譲渡されるまで40年以上。新車登録して一度も車検をとったことのないクルマだったキャリイ 〜2016〜|1970年式 スズキ キャリイ スタンダード

コクピットは乗用車に近いデザイン。インパネはメイプル木目。

       
大阪の町役場で新車で購入されたが、時代の流れとともに使われることがなくなり、わずかな走行距離のまま車庫に保管し続けられていたL40キャリイ。各地をまわり、希少な旧車を保護する全日本保護指定旧車協会メンバーが、この奇跡的な軽トラックを紹介。

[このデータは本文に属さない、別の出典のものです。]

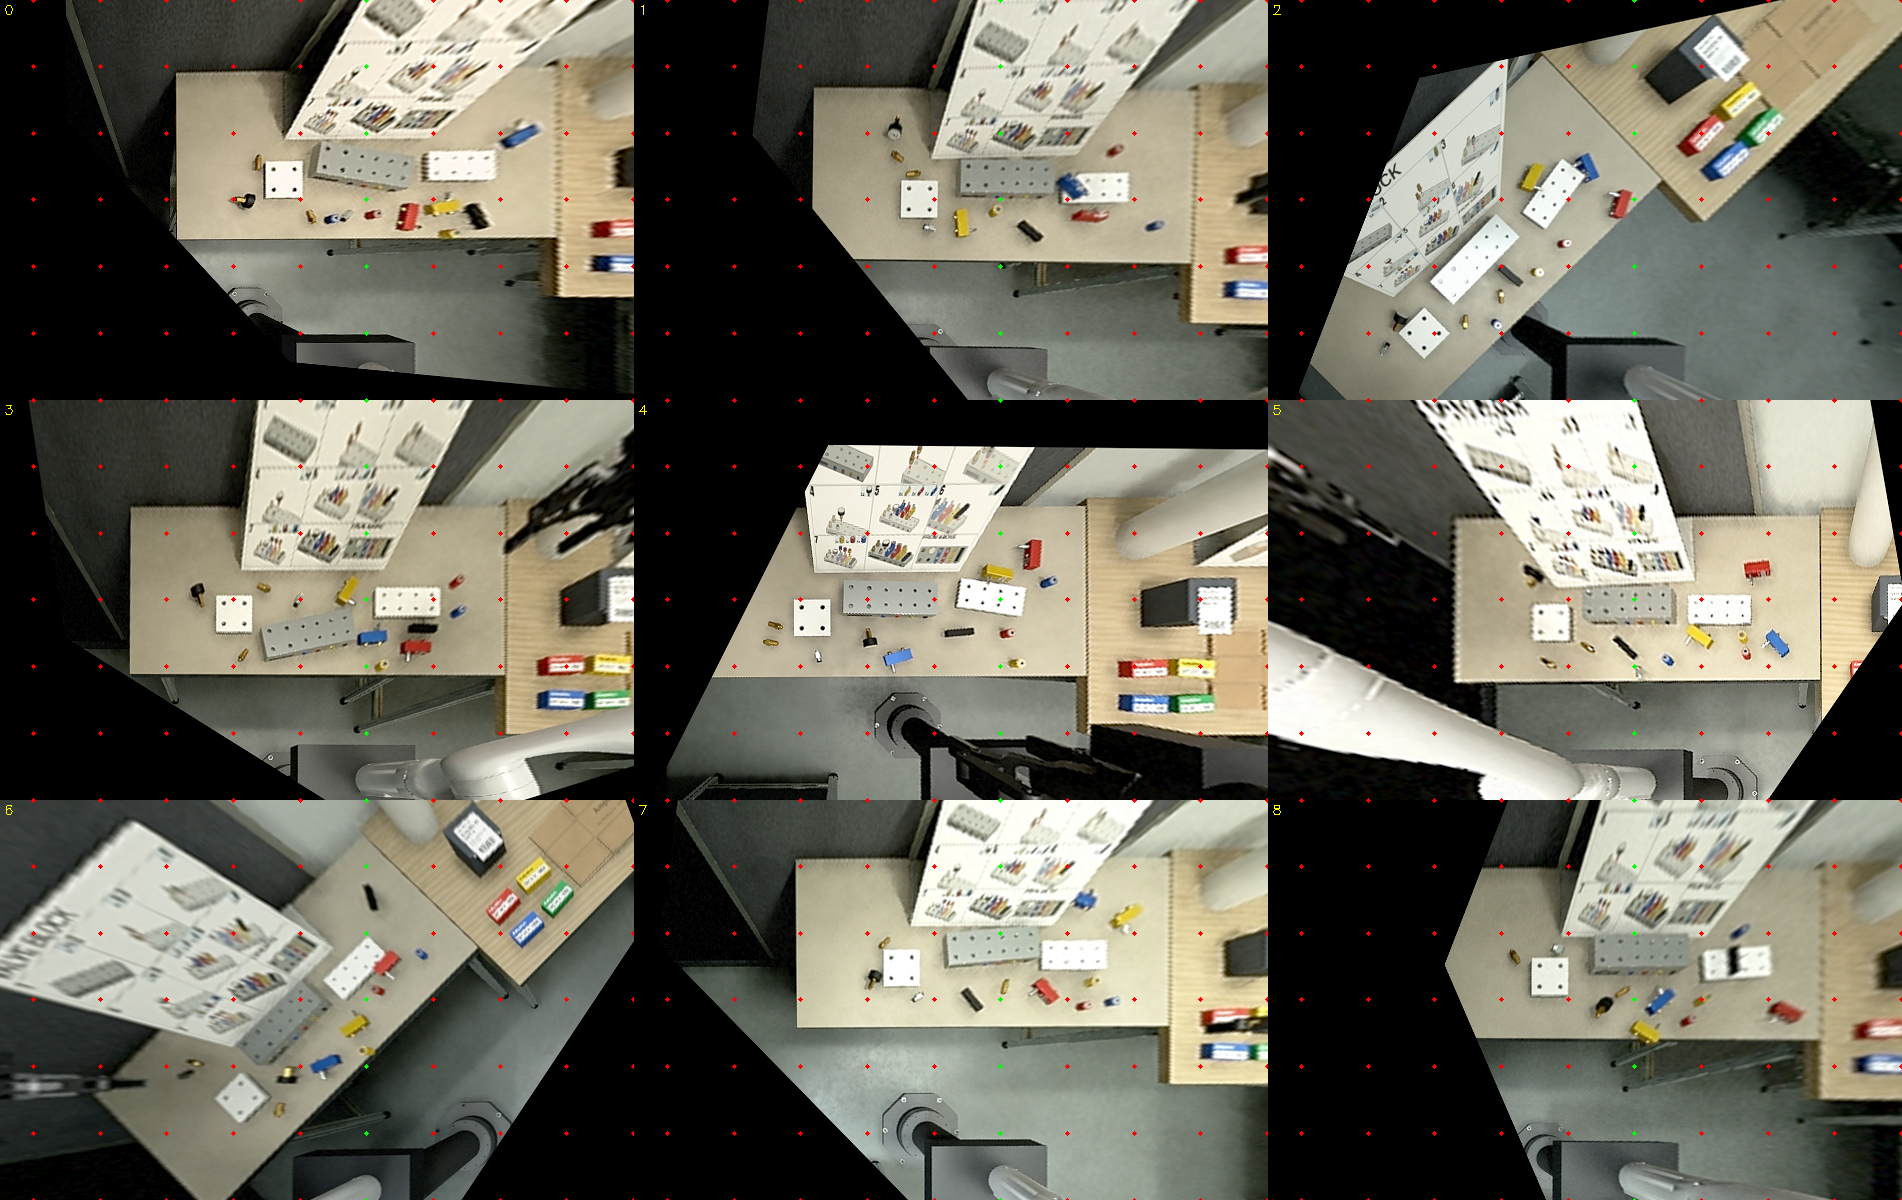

【1970年式 スズキ キャリイ スタンダード Vol.3】

【2】から続く

 新車時に大阪のとある町役場が購入したのだが、時代の移り変わりが激しい時代だったこともあり、すぐに使う機会がなくなり、そのまま車庫にしまわれたままになっていたキャリイ。

 名義は当時の町長。ナンバーは付いていたが、数km走行してそのまま使われなくなったものだ。そのまま廃車にすることをためらった職員の中にいた旧車好きが、独自のネットワークを使ってオーナーにたどり着いたというわけだ。

▶▶▶【画像30枚】新車時に付けられていた保護シートを破れてもそのまま使用しているシート。走行距離が少ない分、シートは新品同様。ドアトリムもビニールが付いたまま。全グレード運転席側だけに装備されたヘッドレストなど

 そんな話を聞いたオーナーは一も二もなく購入することを決め、大阪までの道をわくわくしながら進むことになった。屋根のある場所に保管されていたとはいえ、40年以上も経過した軽トラック。ひどい状態である可能性も考えていたのだが、驚くほど良い車体。細かなサビはあったものの、新車の香りが漂ってくるようなクルマだった。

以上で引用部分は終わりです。